December corn and September contracts of all three wheats took back part of Monday’s losses in a holiday-shortened session, marked by light volume. November soybeans ended down 5 1/4 cents with concerns about China’s new soybean tariff, set for July 6.
Midday: Wheat is seeing some double-digit gains at midday bouncing back from the Monday sell off.
CORN
Corn trade is 5 to 6 cents higher at midday; support is noted coming from the weekly conditions decline and buying due to oversold conditions going into the holiday break. Black Sea corn remains mostly dry into July and U.S. weather warms up the next few days with trade focused on temps into midmonth with back and forth action and forecasts with moisture around.
Ethanol board margins remain strong, which should boost corn usage into the second half of summer with ethanol futures rebounding slightly. Corn basis has been flat to firmer in recent days with the lower board.
The weekly crop progress showed conditions down 1 percentage point to 76% good to excellent, and 6% poor to very poor, with 17% silking, 9% ahead of average. This remains record high type rating numbers.

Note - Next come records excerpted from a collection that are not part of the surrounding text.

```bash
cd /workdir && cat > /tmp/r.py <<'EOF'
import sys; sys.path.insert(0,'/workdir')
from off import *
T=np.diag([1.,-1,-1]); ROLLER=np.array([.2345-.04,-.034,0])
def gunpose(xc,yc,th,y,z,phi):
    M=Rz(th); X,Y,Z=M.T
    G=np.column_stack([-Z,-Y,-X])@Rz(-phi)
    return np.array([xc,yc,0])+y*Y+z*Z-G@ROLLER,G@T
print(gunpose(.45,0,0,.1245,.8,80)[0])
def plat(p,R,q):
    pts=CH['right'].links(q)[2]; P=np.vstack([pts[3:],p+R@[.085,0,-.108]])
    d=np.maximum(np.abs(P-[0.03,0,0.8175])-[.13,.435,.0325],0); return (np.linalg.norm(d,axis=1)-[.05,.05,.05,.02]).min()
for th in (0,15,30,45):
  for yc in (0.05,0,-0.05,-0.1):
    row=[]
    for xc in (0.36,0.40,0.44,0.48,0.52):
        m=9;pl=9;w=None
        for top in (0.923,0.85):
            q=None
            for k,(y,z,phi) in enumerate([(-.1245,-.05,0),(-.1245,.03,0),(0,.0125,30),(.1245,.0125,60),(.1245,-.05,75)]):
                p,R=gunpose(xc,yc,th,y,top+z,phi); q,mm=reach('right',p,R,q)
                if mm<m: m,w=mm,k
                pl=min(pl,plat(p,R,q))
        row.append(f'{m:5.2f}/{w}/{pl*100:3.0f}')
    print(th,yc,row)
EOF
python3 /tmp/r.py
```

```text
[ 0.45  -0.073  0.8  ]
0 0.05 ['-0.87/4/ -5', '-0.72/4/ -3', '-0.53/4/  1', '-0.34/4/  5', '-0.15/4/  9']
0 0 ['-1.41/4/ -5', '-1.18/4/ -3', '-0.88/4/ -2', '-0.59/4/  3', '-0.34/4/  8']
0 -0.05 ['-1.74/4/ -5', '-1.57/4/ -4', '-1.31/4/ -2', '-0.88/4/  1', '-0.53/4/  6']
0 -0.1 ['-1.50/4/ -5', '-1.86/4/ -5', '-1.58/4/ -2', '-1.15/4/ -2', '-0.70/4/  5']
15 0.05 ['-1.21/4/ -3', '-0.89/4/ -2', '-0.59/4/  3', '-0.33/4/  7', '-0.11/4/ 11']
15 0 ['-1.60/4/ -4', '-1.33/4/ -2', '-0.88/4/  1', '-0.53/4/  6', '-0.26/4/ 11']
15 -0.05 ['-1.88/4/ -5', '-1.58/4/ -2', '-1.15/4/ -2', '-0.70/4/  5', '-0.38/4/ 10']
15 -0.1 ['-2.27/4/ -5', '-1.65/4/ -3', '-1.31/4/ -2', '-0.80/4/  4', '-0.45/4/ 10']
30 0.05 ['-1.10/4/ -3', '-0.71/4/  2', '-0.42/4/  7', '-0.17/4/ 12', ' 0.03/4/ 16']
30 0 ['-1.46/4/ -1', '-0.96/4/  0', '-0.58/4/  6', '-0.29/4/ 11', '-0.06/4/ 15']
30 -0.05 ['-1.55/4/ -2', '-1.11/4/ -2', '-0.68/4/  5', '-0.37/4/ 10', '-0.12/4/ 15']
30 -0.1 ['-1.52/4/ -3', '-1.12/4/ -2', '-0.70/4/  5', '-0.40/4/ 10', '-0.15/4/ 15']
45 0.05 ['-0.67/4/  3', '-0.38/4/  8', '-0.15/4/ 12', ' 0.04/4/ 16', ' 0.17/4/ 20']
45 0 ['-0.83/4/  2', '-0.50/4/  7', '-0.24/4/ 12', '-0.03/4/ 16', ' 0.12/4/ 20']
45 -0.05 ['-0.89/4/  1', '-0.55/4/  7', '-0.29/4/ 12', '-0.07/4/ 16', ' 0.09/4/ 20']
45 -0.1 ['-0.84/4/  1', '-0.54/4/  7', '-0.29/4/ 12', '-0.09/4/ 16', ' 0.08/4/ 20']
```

On the September chart we remain below the 10-day, at $3.59 which is now nearby resistance, and then the 20-day at $3.68 1/2. Support is in the $3.44 1/2 to the $3.46 3/4 area which is the lower Bollinger Band and the contract low printed yesterday respectively. Reminder we close at noon, then open back up at 8:30 Thursday morning in celebration of Independence Day.
SOYBEANS
Soybean trade is 3 to 4 cents lower in quiet midday trade with the action still awaiting tariffs on Friday. Meal is flat to $1 lower, and mixed on oil. Brazil remains at a stout premium to U.S. origin. Bean basis has remained steady to firmer with processors taking the lead.
Widespread rains should boost near term growth with the heat to follow, and the main reproductive season still a ways out. There has been talk of further cancellations of outstanding sales to China.
Weekly crop progress showed conditions down 2 percentage points to 71% good to excellent, and 6% poor to very poor, with blooming at 27%, 14% ahead of average.
On the August chart support is at lower Bollinger Band at 8.22 and resistance the 10-day at $8.74.
WHEAT
Wheat trade is 10 to 14 cents higher at midday with trade trying to bounce back from the collapse on Monday; Kansas City wheat has been gaining on Chicago so far this morning. Harvest progress for Kansas should pick up this week with the warmer and drier weather for western Kansas, and some quality concerns from recent rain as well as hail losses.
Spring wheat should see good progress with Canada remaining drier. Russia remains dry in the winter wheat growing areas with early harvest yields down solidly from last year, along with yield concerns in continental Europe. HRW basis has remains solid ahead of the anticipated harvest protein improvement and board weakness.
Weekly crop progress showed harvest at 51% complete for winter wheat vs. 49% on average, with 37% good to excellent, and 34% poor to very poor. Spring wheat was unchanged at 77% good to excellent, and 8% poor to very poor with heading at 58%, 10% ahead of average.
On the September chart Kansas City is back below the 10-day at $4.88 and $4.70 1/4 becoming support as the fresh low.